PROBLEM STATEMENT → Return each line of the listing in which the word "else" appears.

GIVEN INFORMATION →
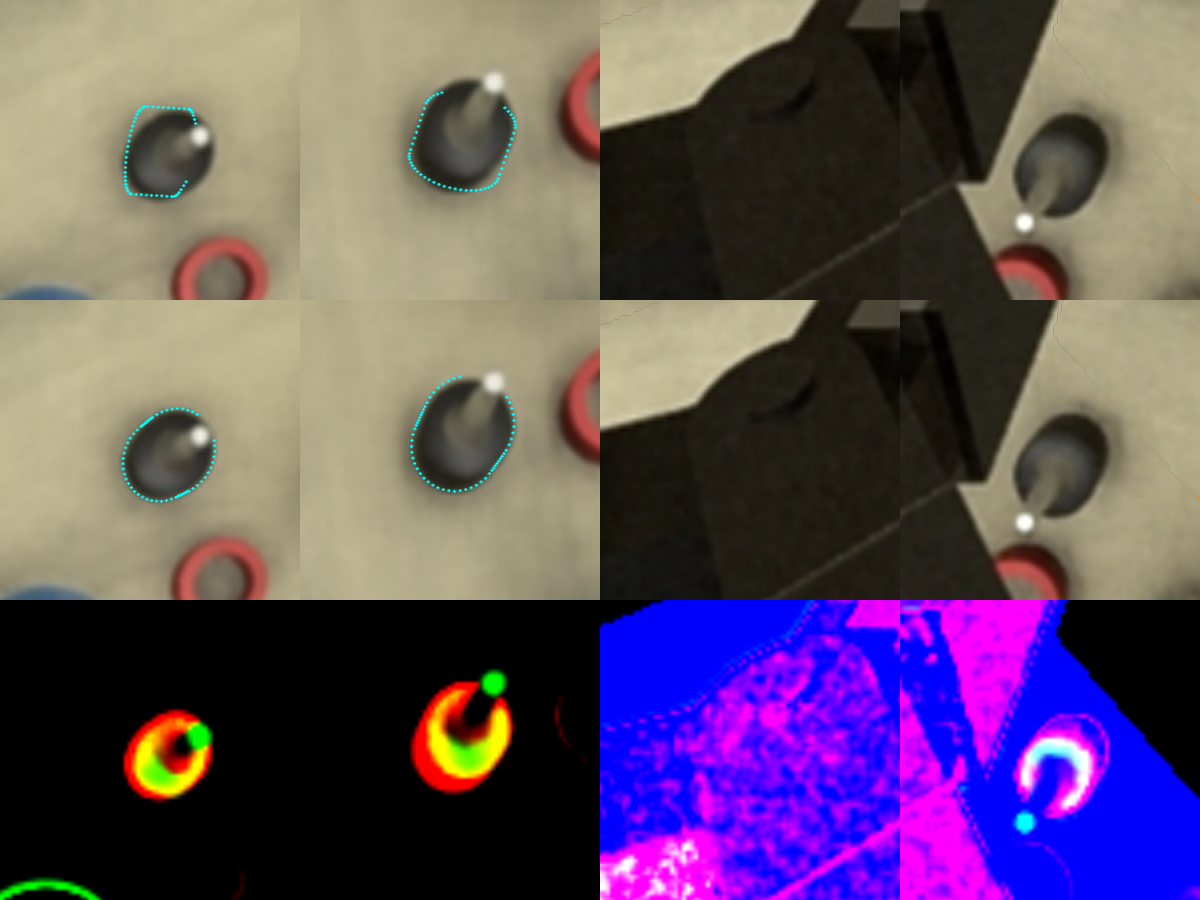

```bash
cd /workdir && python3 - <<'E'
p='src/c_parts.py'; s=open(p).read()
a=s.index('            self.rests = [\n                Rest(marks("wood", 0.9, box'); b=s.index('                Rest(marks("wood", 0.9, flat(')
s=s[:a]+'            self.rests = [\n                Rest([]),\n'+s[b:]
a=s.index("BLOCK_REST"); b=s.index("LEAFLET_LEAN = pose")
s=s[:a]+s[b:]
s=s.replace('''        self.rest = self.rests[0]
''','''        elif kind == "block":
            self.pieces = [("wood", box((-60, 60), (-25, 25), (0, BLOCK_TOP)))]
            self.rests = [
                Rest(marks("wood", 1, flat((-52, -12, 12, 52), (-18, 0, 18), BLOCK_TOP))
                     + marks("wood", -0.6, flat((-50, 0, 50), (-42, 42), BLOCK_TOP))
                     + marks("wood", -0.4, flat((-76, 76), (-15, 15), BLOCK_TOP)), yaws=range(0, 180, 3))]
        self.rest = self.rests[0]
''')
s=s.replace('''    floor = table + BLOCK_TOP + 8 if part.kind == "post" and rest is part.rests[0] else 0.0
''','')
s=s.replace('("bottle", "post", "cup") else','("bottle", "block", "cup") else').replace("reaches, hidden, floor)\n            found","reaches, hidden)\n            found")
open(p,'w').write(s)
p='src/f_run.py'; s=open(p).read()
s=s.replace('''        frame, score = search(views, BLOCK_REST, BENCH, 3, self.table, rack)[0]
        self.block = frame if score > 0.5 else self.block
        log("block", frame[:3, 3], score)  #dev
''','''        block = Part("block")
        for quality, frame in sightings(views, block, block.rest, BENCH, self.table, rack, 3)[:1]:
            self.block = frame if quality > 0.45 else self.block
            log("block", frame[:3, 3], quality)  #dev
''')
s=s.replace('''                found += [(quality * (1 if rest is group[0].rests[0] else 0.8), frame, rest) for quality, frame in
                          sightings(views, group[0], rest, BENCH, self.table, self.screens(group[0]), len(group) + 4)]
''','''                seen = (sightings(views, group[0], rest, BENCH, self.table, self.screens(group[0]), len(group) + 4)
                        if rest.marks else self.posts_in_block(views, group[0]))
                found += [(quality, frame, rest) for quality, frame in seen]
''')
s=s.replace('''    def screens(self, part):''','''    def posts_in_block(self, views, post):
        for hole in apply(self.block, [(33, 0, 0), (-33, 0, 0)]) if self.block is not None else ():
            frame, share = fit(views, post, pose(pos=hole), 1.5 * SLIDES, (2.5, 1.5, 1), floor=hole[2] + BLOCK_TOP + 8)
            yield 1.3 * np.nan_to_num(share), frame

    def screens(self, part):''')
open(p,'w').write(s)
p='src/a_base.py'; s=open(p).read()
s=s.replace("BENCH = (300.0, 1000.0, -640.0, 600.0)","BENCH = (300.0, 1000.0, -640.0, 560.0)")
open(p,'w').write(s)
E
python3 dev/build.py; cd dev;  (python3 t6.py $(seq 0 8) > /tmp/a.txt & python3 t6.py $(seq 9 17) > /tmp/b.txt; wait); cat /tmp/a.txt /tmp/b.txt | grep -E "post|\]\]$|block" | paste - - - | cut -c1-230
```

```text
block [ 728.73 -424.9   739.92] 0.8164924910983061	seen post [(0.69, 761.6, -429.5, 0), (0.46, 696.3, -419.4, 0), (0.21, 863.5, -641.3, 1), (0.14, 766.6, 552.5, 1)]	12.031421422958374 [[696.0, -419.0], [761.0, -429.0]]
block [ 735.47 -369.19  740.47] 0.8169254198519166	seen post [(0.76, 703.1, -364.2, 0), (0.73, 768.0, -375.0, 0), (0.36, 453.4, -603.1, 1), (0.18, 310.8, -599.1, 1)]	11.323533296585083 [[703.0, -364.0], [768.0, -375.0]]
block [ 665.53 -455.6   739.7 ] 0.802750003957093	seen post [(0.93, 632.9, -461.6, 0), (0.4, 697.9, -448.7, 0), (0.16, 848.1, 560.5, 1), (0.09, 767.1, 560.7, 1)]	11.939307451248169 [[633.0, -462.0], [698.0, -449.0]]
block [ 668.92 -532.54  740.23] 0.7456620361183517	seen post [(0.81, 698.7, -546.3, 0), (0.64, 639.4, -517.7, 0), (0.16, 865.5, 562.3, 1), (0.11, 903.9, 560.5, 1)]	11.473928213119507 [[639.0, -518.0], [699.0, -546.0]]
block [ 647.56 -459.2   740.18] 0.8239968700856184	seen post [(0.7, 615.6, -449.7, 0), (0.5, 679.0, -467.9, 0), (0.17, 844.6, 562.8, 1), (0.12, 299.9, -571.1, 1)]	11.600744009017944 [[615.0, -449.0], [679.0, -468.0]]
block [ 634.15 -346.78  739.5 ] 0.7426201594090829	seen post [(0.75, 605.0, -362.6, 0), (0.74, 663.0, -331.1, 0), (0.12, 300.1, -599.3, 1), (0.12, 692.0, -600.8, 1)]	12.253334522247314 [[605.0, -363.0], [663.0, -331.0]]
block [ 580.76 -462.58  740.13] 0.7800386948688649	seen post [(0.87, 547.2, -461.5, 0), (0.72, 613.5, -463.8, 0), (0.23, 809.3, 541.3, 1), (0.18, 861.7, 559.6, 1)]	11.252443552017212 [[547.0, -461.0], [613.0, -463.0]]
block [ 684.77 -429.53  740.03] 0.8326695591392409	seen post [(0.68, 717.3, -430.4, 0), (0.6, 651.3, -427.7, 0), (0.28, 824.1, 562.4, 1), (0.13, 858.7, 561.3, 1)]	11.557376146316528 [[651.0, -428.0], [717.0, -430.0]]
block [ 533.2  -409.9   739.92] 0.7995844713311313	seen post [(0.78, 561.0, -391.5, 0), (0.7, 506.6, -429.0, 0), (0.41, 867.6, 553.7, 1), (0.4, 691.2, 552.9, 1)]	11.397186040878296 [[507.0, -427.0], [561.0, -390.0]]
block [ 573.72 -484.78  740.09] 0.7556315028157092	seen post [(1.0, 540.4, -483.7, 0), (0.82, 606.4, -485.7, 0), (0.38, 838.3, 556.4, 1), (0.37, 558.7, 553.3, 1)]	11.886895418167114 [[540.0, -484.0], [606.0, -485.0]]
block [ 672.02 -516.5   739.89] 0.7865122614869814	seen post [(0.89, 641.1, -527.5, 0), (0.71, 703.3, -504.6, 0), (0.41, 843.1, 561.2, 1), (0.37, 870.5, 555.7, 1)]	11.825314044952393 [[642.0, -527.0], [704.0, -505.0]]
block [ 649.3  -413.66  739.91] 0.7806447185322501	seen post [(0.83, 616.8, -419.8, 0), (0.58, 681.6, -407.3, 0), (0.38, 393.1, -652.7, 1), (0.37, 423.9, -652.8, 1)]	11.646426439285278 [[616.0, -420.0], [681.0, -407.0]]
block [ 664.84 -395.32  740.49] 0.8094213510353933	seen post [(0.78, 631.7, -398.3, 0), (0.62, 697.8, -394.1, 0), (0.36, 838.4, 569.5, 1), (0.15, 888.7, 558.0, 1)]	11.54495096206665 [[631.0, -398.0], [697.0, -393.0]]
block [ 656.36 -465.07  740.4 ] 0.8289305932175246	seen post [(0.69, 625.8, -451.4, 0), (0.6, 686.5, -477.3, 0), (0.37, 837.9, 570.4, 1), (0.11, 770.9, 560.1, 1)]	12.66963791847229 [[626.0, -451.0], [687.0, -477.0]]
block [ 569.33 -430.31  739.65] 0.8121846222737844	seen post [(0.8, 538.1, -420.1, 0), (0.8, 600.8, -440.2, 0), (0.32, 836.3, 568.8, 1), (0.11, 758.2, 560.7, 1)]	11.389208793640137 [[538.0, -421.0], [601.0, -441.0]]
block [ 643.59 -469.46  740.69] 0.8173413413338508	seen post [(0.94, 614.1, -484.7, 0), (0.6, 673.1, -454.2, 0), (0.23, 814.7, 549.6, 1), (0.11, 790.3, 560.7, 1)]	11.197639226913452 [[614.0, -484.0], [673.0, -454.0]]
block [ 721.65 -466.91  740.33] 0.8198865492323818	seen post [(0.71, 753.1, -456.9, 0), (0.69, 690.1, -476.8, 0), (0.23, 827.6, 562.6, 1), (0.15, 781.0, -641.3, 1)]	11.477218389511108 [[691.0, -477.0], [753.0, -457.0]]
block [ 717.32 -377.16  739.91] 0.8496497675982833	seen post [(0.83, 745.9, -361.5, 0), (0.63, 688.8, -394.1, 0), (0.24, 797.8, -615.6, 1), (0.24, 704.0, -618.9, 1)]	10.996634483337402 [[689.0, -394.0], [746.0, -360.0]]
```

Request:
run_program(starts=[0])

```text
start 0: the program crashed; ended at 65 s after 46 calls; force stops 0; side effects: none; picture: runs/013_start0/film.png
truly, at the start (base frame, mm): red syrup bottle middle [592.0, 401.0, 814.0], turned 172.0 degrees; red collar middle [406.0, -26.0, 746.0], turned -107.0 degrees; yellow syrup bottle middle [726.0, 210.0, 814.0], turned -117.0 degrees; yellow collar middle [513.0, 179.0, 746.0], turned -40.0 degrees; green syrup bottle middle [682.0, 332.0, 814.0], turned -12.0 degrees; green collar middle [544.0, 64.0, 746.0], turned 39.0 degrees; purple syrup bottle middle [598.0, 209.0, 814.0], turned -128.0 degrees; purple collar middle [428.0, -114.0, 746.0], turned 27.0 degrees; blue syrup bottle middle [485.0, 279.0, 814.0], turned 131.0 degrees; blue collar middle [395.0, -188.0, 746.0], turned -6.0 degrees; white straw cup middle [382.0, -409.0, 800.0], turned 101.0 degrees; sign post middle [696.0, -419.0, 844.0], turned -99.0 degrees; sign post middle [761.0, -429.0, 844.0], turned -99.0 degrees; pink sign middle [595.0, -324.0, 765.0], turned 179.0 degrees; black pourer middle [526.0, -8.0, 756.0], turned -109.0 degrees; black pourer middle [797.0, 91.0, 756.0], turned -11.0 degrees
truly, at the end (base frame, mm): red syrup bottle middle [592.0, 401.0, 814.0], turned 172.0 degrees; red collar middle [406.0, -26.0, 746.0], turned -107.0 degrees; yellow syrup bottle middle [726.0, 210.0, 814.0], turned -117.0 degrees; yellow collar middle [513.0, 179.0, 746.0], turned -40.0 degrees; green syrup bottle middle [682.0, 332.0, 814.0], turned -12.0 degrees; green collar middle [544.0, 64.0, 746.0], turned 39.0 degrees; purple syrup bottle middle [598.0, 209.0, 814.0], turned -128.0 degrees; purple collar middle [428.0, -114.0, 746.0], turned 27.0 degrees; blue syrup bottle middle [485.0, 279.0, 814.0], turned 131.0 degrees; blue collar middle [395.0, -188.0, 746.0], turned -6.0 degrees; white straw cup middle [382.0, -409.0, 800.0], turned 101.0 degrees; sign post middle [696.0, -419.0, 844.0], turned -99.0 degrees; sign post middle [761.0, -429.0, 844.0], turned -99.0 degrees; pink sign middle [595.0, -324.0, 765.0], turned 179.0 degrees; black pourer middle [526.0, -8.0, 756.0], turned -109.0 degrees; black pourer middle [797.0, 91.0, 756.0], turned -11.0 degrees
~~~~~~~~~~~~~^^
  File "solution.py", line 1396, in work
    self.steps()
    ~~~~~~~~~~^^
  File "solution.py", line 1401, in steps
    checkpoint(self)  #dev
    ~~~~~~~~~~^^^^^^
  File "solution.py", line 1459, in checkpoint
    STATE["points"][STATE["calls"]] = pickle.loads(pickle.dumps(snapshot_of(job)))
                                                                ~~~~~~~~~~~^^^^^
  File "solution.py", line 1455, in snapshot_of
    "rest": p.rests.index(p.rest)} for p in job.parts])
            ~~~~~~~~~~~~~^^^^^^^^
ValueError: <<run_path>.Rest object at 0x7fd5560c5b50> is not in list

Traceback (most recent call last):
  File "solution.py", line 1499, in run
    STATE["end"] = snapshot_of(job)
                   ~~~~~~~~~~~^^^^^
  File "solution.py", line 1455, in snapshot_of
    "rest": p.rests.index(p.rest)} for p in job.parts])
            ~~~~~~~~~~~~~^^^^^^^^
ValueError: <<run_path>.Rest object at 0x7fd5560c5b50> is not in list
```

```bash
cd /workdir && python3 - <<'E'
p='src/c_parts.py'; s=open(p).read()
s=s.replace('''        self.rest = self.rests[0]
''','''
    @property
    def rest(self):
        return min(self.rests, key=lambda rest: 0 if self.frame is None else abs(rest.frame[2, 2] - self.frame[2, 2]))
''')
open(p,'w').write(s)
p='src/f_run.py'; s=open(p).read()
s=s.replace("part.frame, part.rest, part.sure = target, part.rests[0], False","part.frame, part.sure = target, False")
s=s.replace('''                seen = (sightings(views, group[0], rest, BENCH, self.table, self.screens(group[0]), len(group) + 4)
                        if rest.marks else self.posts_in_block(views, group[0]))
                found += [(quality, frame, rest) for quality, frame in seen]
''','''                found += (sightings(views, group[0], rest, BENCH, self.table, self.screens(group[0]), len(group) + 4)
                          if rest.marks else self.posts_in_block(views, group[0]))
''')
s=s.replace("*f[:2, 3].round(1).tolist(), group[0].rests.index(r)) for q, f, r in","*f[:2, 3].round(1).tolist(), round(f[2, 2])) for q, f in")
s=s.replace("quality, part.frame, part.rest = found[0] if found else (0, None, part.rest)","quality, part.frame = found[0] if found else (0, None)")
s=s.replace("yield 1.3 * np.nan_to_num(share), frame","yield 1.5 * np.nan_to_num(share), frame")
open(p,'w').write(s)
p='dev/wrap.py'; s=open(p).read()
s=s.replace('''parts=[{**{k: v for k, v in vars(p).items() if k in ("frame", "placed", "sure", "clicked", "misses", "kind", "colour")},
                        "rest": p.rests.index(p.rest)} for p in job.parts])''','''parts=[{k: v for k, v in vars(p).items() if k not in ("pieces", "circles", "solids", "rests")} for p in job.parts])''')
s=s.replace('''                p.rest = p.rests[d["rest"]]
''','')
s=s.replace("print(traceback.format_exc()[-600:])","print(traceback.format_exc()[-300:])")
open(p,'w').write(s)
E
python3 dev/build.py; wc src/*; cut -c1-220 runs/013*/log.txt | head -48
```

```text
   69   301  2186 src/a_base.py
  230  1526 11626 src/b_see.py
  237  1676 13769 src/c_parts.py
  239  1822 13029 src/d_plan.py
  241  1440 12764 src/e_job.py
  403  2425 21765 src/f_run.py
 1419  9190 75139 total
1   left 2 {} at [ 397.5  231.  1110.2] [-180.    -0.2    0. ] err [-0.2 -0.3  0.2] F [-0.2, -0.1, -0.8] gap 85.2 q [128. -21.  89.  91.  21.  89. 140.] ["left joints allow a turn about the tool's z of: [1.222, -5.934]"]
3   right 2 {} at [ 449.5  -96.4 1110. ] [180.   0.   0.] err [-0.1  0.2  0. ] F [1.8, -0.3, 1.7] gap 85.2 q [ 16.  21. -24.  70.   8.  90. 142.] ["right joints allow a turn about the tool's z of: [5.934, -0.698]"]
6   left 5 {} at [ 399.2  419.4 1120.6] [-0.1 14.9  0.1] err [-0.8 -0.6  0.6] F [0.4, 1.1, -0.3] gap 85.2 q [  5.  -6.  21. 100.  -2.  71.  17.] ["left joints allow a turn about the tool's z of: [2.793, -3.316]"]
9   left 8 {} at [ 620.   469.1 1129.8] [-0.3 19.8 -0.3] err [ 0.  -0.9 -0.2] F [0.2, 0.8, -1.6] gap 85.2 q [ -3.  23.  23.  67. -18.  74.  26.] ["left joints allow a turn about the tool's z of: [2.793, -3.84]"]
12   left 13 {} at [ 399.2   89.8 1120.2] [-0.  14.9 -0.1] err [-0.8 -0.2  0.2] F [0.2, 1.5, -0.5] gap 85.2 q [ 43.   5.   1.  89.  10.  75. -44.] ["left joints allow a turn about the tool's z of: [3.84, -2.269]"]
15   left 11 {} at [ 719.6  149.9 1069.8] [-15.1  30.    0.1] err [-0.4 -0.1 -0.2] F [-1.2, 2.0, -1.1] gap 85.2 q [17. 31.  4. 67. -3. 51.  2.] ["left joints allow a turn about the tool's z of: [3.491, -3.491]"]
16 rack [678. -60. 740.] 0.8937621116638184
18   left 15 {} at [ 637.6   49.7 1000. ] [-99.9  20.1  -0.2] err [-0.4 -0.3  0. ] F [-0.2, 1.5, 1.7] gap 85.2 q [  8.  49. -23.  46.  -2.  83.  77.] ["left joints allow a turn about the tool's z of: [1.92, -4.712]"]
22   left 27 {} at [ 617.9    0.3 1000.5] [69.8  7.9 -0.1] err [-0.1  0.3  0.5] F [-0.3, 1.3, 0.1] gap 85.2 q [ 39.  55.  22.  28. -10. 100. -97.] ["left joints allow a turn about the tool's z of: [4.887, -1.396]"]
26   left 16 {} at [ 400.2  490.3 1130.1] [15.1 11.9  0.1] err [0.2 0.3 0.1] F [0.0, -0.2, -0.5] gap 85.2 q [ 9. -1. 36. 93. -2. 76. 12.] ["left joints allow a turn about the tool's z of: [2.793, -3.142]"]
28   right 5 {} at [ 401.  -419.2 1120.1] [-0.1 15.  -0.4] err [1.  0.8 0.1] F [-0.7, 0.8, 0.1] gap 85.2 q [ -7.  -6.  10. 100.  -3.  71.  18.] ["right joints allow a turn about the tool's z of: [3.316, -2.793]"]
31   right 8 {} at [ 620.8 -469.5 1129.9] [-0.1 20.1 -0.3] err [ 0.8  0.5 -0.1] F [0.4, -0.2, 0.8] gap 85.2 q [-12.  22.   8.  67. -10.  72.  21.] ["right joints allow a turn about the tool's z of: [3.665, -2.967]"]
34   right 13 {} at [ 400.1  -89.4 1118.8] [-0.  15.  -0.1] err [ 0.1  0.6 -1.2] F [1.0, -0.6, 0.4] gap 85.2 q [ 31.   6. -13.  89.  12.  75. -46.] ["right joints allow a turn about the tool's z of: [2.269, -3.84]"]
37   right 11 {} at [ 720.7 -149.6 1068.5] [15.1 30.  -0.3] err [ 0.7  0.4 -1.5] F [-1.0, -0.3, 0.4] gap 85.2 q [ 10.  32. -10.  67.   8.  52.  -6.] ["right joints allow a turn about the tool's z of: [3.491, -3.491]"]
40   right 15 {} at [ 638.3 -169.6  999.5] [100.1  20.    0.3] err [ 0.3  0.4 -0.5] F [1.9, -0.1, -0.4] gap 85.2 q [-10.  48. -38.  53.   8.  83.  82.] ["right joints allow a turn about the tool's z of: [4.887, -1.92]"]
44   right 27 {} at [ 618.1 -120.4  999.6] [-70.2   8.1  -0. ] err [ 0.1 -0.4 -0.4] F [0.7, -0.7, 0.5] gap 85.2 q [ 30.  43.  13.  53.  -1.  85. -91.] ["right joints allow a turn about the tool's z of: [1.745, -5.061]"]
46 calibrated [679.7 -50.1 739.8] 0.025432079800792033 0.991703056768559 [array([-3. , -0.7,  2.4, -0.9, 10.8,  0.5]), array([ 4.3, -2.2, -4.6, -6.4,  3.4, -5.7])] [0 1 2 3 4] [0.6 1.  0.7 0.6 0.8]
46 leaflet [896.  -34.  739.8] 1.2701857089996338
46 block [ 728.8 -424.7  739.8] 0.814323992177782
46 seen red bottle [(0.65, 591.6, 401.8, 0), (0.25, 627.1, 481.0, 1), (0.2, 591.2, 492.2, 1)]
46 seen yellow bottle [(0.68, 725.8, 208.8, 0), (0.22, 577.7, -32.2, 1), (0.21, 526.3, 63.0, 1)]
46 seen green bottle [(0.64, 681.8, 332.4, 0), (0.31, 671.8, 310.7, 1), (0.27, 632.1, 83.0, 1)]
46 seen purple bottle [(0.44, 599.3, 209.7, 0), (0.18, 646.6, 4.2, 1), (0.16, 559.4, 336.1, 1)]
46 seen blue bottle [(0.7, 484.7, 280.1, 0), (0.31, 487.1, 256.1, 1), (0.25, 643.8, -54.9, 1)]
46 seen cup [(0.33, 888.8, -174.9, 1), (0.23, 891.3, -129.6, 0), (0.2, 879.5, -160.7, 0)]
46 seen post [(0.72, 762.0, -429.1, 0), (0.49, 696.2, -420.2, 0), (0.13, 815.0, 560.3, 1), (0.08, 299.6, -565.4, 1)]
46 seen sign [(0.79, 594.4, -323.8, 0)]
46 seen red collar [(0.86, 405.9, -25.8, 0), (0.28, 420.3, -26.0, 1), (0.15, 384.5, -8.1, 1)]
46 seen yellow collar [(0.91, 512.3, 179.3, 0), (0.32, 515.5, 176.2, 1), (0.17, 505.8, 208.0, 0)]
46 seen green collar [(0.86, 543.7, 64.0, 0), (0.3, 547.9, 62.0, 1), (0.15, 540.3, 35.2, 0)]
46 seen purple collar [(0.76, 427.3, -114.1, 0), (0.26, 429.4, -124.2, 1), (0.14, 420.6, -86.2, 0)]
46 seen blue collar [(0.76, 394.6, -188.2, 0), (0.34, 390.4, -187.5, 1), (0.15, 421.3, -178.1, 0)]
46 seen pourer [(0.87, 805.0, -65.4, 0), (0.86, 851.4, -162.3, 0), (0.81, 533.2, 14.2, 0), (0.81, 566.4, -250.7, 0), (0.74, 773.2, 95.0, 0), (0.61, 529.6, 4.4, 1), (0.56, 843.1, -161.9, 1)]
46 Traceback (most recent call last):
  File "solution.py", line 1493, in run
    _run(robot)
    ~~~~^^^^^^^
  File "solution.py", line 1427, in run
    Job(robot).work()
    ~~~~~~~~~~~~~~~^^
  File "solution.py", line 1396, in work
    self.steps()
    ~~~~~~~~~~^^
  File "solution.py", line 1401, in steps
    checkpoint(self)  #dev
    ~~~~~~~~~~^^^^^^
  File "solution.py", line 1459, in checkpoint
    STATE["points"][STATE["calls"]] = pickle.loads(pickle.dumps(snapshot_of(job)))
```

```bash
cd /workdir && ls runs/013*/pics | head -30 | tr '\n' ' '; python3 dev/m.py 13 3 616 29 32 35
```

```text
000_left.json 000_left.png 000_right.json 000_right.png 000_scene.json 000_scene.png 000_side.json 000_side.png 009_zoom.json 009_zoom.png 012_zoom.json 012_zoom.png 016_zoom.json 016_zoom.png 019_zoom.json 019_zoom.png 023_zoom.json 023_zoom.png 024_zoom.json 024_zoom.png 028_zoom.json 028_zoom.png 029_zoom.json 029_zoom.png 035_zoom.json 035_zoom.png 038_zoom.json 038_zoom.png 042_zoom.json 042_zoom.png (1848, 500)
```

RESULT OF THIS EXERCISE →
s=s.replace('''    floor = table + BLOCK_TOP + 8 if part.kind == "post" and rest is part.rests[0] else 0.0
s=s.replace('("bottle", "post", "cup") else','("bottle", "block", "cup") else').replace("reaches, hidden, floor)\n            found","reaches, hidden)\n            found")
        self.block = frame if score > 0.5 else self.block
            self.block = frame if quality > 0.45 else self.block
s=s.replace('''                found += [(quality * (1 if rest is group[0].rests[0] else 0.8), frame, rest) for quality, frame in
                        if rest.marks else self.posts_in_block(views, group[0]))
        for hole in apply(self.block, [(33, 0, 0), (-33, 0, 0)]) if self.block is not None else ():
        return min(self.rests, key=lambda rest: 0 if self.frame is None else abs(rest.frame[2, 2] - self.frame[2, 2]))
                        if rest.marks else self.posts_in_block(views, group[0]))
                          if rest.marks else self.posts_in_block(views, group[0]))
s=s.replace("quality, part.frame, part.rest = found[0] if found else (0, None, part.rest)","quality, part.frame = found[0] if found else (0, None)")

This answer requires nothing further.